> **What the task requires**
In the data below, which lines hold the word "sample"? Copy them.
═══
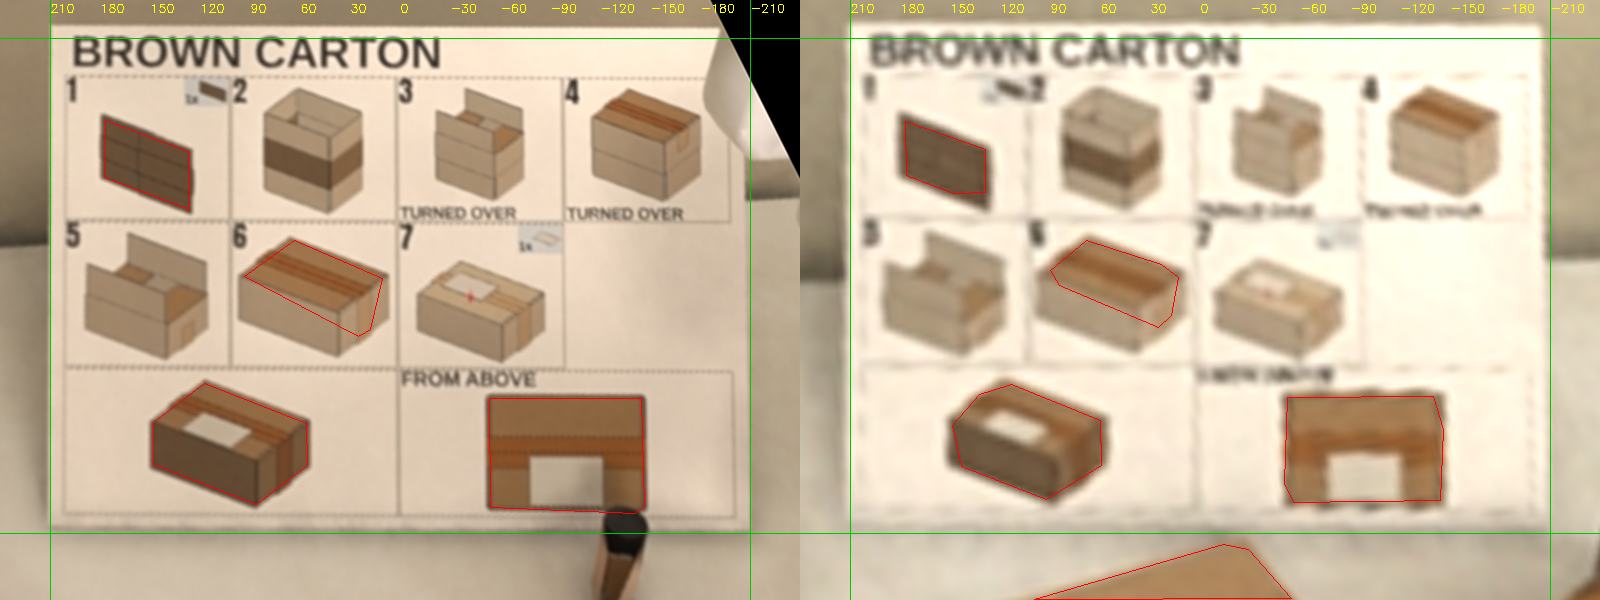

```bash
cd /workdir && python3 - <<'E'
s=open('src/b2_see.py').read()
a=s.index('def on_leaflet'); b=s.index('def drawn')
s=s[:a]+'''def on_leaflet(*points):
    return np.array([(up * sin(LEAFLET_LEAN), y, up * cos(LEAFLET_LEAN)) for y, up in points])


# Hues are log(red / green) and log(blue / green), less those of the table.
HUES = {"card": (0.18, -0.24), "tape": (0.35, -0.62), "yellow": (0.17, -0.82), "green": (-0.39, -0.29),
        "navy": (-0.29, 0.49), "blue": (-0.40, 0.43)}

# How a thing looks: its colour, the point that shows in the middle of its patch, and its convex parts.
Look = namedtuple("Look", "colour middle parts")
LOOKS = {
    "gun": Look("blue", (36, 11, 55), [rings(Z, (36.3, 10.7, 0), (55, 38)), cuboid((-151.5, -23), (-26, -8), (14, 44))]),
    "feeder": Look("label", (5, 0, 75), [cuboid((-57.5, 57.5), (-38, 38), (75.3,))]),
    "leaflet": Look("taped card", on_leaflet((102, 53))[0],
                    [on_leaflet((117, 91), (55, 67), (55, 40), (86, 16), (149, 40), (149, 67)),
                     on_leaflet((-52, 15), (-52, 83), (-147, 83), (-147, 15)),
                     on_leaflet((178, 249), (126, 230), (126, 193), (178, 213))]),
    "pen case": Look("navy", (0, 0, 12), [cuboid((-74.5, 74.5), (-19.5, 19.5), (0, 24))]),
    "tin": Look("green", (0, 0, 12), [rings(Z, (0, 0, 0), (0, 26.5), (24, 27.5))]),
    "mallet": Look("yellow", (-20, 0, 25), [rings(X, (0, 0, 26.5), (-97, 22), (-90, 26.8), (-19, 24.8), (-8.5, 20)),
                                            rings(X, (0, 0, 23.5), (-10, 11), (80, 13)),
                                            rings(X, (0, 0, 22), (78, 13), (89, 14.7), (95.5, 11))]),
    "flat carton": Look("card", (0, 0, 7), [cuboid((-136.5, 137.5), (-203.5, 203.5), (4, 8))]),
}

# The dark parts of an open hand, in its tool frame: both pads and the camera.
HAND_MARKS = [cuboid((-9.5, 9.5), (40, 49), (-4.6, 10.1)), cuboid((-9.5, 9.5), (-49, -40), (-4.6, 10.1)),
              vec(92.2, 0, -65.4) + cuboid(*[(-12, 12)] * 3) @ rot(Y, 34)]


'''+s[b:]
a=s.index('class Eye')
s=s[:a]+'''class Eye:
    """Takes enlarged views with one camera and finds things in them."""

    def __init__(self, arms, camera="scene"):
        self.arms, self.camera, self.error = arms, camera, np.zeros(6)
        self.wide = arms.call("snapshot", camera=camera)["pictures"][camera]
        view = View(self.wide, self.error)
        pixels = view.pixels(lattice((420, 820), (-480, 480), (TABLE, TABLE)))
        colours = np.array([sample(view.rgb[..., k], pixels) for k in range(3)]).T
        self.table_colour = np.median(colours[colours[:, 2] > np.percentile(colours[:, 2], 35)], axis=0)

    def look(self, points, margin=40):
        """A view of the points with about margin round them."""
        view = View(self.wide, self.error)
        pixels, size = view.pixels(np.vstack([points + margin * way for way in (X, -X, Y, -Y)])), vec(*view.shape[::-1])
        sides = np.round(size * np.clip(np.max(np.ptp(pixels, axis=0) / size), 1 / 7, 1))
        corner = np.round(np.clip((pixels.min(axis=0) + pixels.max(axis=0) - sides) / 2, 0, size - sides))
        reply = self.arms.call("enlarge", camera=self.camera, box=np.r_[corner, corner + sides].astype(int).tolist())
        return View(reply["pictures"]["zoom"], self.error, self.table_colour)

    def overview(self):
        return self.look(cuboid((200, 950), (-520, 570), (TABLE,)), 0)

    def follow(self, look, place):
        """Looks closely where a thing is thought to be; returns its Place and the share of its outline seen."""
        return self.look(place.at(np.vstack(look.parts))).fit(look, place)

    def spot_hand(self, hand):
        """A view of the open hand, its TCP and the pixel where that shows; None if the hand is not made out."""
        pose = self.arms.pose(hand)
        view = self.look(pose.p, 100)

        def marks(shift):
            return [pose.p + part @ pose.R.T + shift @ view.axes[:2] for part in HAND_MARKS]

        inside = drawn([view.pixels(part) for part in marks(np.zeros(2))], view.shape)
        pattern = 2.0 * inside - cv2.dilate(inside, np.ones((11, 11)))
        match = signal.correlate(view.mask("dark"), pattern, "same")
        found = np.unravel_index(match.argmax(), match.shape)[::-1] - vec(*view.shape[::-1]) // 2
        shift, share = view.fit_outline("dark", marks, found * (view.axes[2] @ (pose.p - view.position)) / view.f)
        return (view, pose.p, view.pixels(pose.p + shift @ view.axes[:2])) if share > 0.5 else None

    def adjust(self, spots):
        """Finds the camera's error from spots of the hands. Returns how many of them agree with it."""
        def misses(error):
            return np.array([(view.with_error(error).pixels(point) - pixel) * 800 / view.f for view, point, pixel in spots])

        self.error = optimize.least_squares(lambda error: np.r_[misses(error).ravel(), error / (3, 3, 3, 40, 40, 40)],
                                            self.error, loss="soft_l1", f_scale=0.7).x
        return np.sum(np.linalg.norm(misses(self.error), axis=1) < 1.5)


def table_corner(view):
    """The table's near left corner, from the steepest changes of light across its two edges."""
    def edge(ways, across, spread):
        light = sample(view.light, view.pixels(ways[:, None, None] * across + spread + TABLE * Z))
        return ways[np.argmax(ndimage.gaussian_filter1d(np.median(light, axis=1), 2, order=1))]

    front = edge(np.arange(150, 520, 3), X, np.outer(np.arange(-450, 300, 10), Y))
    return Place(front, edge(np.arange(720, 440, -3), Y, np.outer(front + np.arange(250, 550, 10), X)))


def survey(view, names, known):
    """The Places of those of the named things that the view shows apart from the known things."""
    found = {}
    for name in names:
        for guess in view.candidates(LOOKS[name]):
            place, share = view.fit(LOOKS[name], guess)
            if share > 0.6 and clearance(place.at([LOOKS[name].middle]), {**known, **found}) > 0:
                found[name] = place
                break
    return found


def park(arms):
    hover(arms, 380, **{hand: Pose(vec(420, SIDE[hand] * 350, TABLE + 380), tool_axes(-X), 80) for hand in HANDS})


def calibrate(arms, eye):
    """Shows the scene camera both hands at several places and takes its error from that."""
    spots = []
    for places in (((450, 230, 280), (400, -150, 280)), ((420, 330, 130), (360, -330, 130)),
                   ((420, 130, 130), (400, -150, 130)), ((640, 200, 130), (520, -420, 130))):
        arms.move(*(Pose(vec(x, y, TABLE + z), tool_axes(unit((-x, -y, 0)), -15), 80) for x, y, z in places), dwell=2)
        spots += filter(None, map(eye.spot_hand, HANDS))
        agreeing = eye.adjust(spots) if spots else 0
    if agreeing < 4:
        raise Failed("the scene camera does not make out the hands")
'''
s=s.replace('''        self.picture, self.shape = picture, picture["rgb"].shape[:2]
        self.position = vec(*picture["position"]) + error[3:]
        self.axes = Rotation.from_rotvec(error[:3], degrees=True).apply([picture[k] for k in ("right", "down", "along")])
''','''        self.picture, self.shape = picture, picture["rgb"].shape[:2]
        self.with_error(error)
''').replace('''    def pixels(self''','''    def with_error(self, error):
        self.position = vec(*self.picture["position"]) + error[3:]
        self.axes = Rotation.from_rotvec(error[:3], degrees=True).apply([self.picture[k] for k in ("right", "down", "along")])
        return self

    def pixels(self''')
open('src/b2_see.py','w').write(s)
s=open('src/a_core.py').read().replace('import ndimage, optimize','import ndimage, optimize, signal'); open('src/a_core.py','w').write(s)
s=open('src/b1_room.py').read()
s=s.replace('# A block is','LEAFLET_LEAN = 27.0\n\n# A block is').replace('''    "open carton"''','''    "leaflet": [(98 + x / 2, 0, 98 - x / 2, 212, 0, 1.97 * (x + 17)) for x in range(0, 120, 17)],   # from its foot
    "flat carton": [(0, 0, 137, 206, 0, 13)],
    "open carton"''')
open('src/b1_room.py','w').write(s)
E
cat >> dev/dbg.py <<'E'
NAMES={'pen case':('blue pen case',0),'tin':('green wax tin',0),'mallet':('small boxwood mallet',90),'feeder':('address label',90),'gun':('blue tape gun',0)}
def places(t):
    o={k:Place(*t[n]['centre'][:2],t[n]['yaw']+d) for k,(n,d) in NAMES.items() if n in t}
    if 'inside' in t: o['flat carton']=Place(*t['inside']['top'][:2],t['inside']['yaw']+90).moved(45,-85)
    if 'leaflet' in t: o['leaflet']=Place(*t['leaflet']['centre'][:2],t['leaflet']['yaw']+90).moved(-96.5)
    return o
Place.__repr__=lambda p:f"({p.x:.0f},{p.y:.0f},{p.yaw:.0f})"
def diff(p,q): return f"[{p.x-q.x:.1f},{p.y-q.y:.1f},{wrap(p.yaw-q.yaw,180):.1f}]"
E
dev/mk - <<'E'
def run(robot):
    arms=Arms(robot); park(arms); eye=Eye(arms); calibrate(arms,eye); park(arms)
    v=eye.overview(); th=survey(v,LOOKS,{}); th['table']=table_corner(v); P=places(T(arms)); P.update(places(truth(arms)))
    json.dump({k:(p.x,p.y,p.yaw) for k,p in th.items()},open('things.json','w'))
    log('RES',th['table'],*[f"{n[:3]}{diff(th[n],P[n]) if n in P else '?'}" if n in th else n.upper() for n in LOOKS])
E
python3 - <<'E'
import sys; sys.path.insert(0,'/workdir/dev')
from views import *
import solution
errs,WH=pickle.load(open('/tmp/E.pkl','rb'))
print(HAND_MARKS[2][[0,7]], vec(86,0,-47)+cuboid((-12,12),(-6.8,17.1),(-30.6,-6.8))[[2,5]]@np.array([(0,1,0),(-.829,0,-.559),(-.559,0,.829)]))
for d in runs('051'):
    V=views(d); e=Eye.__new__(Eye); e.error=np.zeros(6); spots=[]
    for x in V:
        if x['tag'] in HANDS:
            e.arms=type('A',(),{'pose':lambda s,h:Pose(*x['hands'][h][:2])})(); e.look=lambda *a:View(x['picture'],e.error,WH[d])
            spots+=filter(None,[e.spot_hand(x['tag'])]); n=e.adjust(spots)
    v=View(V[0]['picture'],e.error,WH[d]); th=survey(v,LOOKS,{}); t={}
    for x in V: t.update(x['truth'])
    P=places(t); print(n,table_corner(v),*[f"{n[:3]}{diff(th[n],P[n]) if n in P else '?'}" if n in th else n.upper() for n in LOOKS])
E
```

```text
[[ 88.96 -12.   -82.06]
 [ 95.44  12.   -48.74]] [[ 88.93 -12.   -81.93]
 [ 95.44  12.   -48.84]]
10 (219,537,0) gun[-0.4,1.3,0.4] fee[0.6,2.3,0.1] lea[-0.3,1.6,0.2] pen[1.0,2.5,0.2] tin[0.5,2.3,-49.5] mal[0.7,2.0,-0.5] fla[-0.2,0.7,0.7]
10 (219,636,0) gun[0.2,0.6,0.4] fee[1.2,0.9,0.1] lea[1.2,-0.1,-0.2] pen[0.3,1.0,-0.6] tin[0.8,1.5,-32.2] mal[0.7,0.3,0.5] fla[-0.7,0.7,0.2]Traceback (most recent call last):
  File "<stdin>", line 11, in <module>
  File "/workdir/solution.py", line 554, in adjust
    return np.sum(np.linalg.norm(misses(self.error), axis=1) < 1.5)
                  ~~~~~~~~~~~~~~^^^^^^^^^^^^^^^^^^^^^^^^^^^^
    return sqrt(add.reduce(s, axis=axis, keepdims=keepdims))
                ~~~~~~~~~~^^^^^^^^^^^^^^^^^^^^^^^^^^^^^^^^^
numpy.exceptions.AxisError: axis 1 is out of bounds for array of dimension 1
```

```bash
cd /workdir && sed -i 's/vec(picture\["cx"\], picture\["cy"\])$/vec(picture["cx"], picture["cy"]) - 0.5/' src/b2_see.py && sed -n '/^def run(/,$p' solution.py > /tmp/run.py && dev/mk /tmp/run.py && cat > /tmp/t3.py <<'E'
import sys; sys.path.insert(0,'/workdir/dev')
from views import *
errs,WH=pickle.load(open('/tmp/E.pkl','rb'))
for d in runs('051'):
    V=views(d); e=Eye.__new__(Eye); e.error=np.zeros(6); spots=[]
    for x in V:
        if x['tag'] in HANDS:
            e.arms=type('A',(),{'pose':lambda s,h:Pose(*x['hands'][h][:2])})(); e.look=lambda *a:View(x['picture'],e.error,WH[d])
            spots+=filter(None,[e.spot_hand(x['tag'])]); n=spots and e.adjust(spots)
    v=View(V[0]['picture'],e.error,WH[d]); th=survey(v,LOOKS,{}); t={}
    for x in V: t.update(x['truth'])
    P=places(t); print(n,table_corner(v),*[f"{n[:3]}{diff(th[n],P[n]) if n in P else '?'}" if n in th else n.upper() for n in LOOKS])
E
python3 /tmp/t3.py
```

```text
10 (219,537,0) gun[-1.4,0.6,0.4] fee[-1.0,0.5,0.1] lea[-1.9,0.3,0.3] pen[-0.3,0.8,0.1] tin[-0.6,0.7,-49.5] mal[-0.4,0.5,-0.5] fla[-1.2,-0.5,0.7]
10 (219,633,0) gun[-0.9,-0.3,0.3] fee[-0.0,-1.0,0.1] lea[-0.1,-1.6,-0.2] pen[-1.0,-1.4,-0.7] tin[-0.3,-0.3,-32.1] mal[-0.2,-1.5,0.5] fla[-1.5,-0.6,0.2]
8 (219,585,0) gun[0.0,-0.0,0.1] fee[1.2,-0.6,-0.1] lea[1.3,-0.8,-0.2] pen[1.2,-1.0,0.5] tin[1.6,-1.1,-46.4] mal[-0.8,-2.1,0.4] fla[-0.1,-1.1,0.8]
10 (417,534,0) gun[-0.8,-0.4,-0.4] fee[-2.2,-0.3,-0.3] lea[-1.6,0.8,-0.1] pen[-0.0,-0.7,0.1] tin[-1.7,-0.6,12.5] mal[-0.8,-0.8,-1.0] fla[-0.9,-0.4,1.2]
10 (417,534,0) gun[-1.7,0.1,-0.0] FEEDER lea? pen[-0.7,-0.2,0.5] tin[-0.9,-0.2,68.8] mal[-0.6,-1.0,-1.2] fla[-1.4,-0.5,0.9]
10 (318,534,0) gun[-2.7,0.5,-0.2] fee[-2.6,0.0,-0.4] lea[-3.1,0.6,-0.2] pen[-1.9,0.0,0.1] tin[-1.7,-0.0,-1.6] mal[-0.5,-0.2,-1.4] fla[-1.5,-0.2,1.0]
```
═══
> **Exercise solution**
        colours = np.array([sample(view.rgb[..., k], pixels) for k in range(3)]).T
        light = sample(view.light, view.pixels(ways[:, None, None] * across + spread + TABLE * Z))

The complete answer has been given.